Louis Carrogis de Carmontelle,
his sale, Paris, 17 April 1807, part of lot 22;
Chevalier Richard de Lédans,
his sale, Paris, 3 November 1816;
Pierre de La Mésangère,
his sale, Paris, 18 July 1831, part of lot 304,
purchased by John Duff;
sale, New York, Christie's, 22 January 2003, lot 69

NB where does the Duff  prov come - not in Christie's cat.

Catalogue Note

This sensitive and thoughtful double portrait of youth versus age was part of a series which Carmontelle drew during his time at the court of the Duc d'Orléans.  He entered the service of Louis Philippe, Duc d'Orléans, in 1759 and enjoyed a buoyant careeer there, organising official entertainments and later also becoming a garden designer, creating what is now the Parc Monceau.  The present drawing was executed in Villers-Cotterêts, the country house where the Orléans family spent their summer.

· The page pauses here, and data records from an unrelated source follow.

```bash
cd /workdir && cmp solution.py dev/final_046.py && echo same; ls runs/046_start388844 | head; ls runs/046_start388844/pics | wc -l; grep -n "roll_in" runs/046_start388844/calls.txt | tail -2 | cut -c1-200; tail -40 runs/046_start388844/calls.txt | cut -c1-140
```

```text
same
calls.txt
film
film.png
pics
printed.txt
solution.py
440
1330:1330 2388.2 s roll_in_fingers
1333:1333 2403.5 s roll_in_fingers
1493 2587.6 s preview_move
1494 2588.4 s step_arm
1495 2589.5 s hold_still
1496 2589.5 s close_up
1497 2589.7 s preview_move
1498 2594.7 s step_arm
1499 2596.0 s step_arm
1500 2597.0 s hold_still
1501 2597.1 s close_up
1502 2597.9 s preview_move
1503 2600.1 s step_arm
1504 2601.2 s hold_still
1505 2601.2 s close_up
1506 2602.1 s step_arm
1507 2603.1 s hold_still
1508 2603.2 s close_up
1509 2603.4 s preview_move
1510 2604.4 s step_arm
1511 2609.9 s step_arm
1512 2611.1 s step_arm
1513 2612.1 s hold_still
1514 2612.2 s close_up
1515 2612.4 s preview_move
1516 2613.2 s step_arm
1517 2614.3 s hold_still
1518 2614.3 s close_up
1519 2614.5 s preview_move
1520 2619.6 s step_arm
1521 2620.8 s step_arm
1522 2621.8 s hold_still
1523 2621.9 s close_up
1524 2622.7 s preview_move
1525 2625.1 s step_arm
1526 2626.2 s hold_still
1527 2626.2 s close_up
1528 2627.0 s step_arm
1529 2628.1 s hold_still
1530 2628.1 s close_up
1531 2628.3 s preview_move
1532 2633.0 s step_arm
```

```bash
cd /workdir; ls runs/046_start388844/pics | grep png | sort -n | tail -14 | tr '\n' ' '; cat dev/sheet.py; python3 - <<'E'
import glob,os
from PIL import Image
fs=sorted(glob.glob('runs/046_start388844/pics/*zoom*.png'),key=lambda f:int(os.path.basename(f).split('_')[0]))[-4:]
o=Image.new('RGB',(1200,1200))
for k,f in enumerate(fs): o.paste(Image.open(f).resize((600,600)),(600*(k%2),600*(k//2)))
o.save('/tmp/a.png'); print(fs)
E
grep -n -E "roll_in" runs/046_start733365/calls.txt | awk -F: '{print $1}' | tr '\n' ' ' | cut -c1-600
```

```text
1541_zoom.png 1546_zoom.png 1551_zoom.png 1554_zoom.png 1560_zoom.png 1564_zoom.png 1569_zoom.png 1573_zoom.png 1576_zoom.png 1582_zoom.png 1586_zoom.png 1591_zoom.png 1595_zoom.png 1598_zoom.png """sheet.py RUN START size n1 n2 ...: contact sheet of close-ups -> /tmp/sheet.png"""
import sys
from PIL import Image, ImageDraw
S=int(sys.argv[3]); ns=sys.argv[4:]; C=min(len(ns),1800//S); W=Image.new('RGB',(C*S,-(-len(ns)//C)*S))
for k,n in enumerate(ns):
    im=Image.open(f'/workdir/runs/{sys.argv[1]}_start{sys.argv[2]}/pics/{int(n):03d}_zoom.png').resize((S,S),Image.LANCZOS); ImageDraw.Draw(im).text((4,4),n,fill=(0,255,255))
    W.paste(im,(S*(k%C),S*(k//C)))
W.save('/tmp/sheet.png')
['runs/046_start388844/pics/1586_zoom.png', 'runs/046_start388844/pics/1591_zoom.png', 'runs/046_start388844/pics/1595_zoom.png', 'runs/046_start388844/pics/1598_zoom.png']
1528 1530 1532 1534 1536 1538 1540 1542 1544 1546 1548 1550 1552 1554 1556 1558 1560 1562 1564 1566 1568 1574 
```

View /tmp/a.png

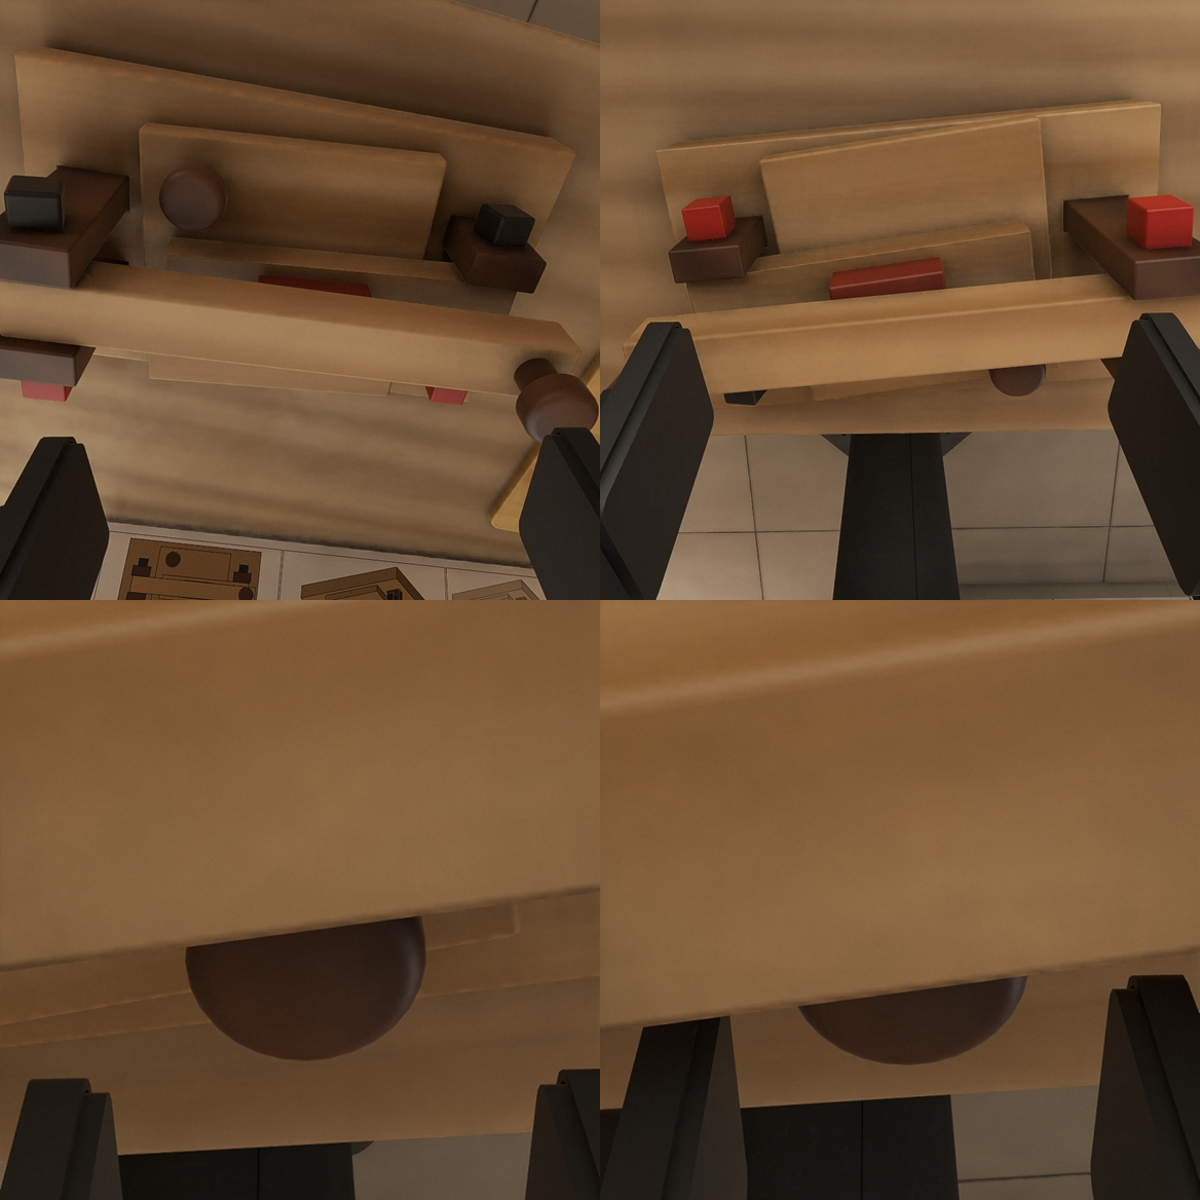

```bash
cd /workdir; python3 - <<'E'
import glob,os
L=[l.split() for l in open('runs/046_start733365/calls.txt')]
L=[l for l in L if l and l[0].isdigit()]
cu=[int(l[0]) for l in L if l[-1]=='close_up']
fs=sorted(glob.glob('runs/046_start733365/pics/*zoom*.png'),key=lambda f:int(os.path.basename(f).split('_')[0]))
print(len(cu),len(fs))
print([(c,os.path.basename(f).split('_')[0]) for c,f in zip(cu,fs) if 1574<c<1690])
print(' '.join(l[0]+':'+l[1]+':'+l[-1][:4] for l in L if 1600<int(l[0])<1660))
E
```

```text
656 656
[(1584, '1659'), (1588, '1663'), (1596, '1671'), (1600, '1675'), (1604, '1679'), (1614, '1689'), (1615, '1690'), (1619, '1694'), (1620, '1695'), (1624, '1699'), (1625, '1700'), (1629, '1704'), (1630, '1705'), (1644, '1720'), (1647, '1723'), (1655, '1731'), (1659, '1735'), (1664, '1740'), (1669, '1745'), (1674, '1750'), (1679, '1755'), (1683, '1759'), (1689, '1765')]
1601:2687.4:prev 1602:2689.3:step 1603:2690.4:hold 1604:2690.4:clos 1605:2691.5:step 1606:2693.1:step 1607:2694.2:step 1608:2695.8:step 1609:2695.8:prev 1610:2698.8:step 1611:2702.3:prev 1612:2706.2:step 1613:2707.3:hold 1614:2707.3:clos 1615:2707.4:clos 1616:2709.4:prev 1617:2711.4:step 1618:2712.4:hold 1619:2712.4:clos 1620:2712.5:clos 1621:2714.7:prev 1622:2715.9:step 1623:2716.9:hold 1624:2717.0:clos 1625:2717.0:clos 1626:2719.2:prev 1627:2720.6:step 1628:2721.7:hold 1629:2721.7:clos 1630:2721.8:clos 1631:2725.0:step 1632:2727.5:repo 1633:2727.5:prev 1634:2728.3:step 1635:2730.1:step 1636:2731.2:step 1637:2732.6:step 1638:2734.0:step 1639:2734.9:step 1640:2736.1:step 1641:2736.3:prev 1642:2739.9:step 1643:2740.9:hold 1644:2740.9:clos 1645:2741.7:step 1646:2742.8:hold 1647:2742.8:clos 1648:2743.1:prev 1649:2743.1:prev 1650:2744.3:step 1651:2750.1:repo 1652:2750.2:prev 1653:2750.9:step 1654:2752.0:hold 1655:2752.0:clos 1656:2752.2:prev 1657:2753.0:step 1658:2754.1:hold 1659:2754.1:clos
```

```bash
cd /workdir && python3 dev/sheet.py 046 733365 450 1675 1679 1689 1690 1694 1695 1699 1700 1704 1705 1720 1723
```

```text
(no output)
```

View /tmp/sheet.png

Over the course of some 34 years, Carmontelle made more than 750 portraits of the family, their court, and other friends and acquaintances, which were bound in eleven albums.  He mainly drew the portraits for himself and would only produce replicas on request.  At the end of his life, Carmontelle gave the names of all the sitters in his portraits to his great friend, Richard Lédans who compiled a manuscript list, now in the museum at Chantilly, where there are 570 portraits from the original group.  The albums remained intact until in the possession of Pierre de La Mésangère, who dismantled them and mounted each drawing as here on a green mount.